Case study of thermal barrier coating（2）

 It is believed that the peeling of the ceramic layer is not the sudden cracking at the interface, but the residual stress induced the cracking of the coating layer along the thickness direction. The residual stress in the thermal barrier coating mainly comes from three aspects: the thermal stress generated during the molten droplet cooling during the plasma spraying; the thermal stress caused by the thermal barrier coating; the high temperature growth stress of the bonding layer after the thermal cycle oxidation.
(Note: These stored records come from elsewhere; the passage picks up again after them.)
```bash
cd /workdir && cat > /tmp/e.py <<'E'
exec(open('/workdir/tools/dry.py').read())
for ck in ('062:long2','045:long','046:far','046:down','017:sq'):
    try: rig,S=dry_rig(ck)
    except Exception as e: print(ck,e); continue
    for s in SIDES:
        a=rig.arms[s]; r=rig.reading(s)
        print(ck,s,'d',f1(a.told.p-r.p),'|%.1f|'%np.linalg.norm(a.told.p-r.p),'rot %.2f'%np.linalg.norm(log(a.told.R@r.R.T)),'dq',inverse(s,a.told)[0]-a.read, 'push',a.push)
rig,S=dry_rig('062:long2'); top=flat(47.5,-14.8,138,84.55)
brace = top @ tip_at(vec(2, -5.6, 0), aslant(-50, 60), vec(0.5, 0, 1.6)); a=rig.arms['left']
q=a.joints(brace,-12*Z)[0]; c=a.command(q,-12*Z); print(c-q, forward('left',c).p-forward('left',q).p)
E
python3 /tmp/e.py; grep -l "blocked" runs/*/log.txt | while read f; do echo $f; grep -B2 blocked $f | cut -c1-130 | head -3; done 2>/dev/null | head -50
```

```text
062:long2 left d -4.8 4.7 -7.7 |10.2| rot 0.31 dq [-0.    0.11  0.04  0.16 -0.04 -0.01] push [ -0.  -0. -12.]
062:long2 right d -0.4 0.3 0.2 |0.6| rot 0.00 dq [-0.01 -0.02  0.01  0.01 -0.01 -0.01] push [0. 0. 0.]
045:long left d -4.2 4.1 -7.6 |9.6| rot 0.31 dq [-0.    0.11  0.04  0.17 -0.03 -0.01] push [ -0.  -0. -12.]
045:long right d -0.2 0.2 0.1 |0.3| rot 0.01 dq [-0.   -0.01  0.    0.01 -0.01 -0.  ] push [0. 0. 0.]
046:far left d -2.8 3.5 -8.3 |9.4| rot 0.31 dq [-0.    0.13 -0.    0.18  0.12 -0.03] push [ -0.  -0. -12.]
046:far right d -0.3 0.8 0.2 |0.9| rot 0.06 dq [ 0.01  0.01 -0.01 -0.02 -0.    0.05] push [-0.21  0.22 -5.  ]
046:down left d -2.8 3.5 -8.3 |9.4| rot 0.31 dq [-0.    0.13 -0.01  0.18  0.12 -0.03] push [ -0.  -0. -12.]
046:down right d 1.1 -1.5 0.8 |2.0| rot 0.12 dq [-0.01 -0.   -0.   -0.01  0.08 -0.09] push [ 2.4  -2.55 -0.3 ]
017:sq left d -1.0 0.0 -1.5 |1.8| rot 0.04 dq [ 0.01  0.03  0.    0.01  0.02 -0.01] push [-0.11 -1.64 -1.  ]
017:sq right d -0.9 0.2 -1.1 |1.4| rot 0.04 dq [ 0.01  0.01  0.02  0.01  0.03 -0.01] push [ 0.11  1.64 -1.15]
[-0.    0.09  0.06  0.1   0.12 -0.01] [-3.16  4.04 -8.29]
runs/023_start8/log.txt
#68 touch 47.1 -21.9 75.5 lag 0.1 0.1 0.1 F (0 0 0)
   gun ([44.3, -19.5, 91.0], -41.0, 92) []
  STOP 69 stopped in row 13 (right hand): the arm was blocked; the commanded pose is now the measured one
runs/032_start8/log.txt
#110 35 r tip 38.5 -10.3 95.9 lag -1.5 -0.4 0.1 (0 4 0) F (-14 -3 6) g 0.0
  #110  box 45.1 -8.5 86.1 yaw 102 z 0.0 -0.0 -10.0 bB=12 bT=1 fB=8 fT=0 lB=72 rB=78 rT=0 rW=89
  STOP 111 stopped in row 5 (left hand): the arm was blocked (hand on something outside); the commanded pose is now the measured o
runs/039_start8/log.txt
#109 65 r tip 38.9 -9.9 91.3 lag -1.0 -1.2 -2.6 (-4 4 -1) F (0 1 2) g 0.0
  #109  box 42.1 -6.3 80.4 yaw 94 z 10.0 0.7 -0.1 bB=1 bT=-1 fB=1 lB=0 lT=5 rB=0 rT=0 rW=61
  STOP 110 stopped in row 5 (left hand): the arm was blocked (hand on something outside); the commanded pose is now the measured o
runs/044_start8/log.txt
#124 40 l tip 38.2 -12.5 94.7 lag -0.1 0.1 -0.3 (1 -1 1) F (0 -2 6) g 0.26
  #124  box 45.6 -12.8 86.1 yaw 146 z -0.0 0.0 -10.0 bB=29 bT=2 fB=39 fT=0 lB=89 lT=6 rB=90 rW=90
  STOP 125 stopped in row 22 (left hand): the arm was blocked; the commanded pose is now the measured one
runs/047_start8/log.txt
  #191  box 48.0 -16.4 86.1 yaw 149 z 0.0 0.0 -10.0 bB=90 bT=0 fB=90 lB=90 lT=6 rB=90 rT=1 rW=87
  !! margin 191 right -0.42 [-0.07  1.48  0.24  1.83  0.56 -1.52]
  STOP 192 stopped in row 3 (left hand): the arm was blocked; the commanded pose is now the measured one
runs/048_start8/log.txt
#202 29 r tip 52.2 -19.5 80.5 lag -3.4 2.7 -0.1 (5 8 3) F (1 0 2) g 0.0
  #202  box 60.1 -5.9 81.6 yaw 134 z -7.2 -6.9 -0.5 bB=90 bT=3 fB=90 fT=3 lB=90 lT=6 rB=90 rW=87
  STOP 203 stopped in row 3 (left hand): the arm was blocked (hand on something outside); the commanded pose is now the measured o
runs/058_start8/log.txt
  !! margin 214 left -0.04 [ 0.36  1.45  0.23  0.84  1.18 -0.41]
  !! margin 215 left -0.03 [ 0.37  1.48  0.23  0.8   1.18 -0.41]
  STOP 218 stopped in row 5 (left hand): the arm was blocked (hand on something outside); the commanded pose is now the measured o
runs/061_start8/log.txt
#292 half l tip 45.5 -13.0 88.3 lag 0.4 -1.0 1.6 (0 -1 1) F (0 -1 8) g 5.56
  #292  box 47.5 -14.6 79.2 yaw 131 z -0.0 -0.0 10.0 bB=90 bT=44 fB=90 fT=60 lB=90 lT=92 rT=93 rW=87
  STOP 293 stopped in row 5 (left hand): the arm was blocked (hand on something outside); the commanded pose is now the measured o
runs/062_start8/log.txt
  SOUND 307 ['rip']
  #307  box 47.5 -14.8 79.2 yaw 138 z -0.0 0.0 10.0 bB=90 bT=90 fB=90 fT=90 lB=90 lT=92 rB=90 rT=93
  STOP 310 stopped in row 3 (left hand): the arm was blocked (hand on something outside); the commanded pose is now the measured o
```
For the first type of stress, it has been described above that using the preheated matrix and optimizing the spraying parameters can reduce the residual stress in the spraying process. For the latter two types of residual stress, the double ceramic layer structure can be solved. MaW et al. prepared La2CeO7 / 8 YSZ double-layer ceramic thermal barrier coating. Compared with La2CeO7 and 8 YSZ coatings alone, this design of double-layer ceramic coating effectively overcame the thermal expansion mismatch between La2CeO7 coating and binding layer, and its life was significantly higher than that of La2CeO7 and 8 YSZ coatings alone under high temperature cycle conditions. Similarly, Liu Z G et al. prepared the bilayer (La0.8Eu0.2) 2 Zr 2 O 7 / YSZ, peeling off parts of the coating after the thermal cycle test. And peeling area microscopic morphology as shown in figure 6, long strip cracks mostly occur between two kinds of ceramic layer and YSZ coating, coating damage mainly occurs on the outer surface of the ceramic layer, and combined layer thermal growth oxide layer is not obvious, shows that the structure of the coating can effectively delay the damage of the coating. In the double layer ceramic structure, the upper ceramic layer has low thermal conductivity and high phase stability, which can play the role of heat preservation and protecting the inner layer. This double layer ceramic structure shows good development potential in the research of new thermal barrier coating.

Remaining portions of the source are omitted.